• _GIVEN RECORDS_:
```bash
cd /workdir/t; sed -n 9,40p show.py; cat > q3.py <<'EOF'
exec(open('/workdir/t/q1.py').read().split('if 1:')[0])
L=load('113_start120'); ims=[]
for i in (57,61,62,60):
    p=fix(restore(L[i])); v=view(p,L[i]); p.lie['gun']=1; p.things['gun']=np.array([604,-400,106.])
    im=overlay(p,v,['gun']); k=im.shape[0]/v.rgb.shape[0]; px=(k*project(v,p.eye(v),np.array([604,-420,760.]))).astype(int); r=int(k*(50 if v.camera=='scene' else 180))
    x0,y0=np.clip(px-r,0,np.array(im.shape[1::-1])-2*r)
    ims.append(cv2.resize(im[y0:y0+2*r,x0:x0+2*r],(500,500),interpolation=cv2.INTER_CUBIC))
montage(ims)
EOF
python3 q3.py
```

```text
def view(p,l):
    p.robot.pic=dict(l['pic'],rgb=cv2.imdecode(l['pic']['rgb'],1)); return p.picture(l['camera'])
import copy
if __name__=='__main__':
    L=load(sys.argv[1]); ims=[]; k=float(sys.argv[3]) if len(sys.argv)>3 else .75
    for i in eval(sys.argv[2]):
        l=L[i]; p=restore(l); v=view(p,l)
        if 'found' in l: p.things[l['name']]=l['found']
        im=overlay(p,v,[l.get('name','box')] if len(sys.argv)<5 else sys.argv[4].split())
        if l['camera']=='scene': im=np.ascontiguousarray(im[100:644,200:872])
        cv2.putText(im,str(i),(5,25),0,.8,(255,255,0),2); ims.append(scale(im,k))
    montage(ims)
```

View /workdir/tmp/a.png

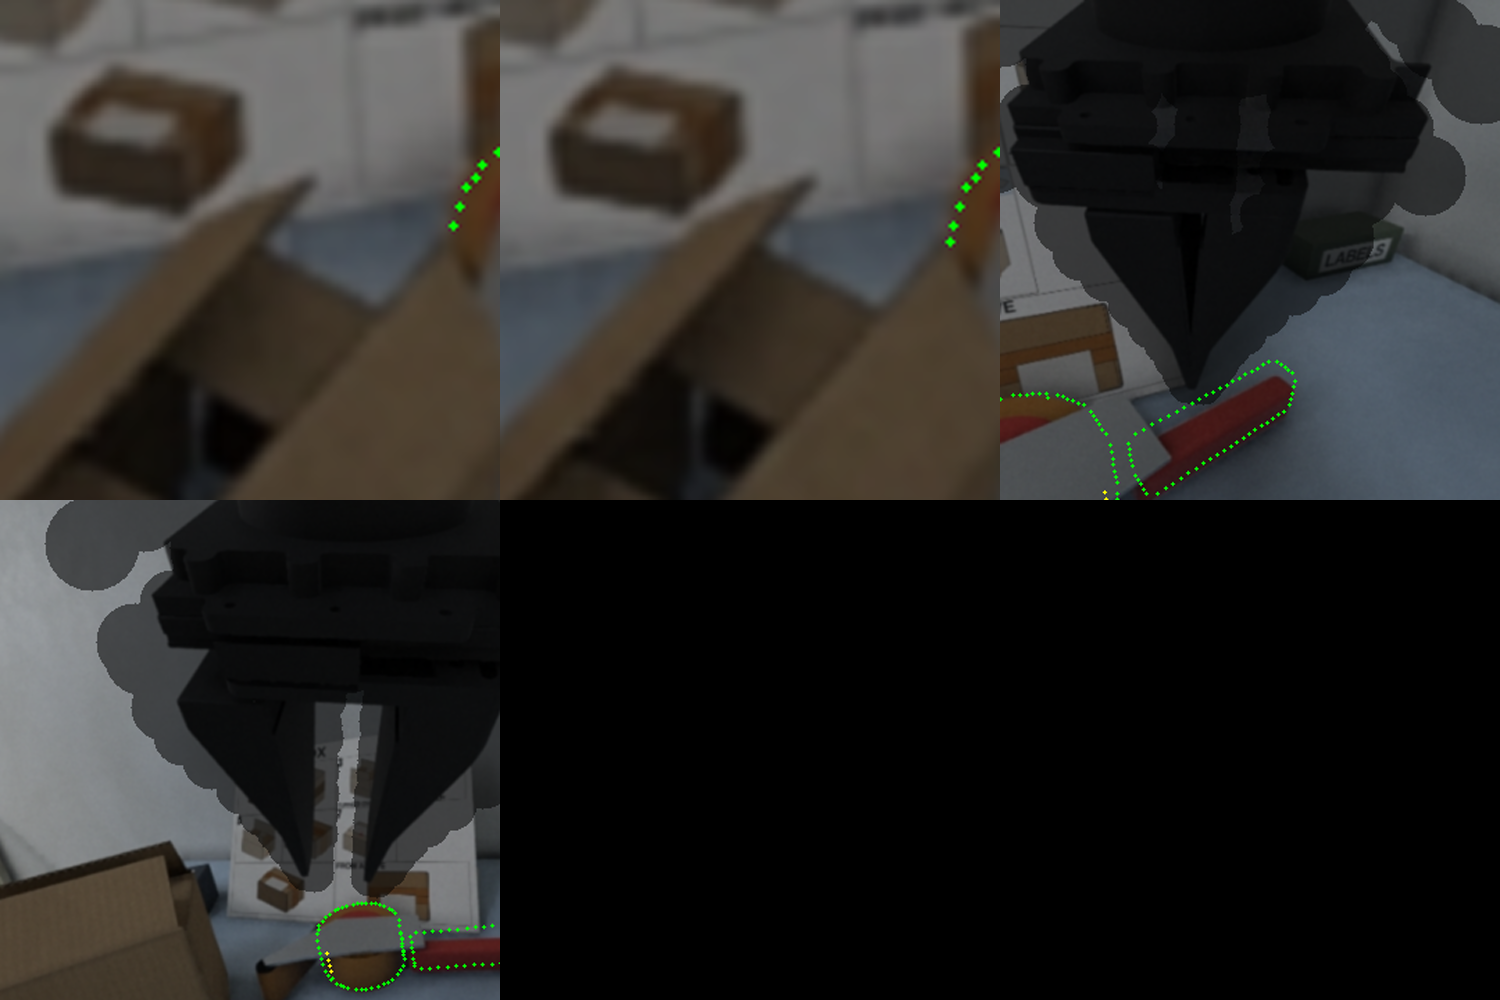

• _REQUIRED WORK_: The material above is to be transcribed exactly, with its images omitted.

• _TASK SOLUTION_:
```bash
cd /workdir/t; sed -n 9,40p show.py; cat > q3.py <<'EOF'
exec(open('/workdir/t/q1.py').read().split('if 1:')[0])
L=load('113_start120'); ims=[]
for i in (57,61,62,60):
    p=fix(restore(L[i])); v=view(p,L[i]); p.lie['gun']=1; p.things['gun']=np.array([604,-400,106.])
    im=overlay(p,v,['gun']); k=im.shape[0]/v.rgb.shape[0]; px=(k*project(v,p.eye(v),np.array([604,-420,760.]))).astype(int); r=int(k*(50 if v.camera=='scene' else 180))
    x0,y0=np.clip(px-r,0,np.array(im.shape[1::-1])-2*r)
    ims.append(cv2.resize(im[y0:y0+2*r,x0:x0+2*r],(500,500),interpolation=cv2.INTER_CUBIC))
montage(ims)
EOF
python3 q3.py
```

```text
def view(p,l):
    p.robot.pic=dict(l['pic'],rgb=cv2.imdecode(l['pic']['rgb'],1)); return p.picture(l['camera'])
import copy
if __name__=='__main__':
    L=load(sys.argv[1]); ims=[]; k=float(sys.argv[3]) if len(sys.argv)>3 else .75
    for i in eval(sys.argv[2]):
        l=L[i]; p=restore(l); v=view(p,l)
        if 'found' in l: p.things[l['name']]=l['found']
        im=overlay(p,v,[l.get('name','box')] if len(sys.argv)<5 else sys.argv[4].split())
        if l['camera']=='scene': im=np.ascontiguousarray(im[100:644,200:872])
        cv2.putText(im,str(i),(5,25),0,.8,(255,255,0),2); ims.append(scale(im,k))
    montage(ims)
```

View /workdir/tmp/a.png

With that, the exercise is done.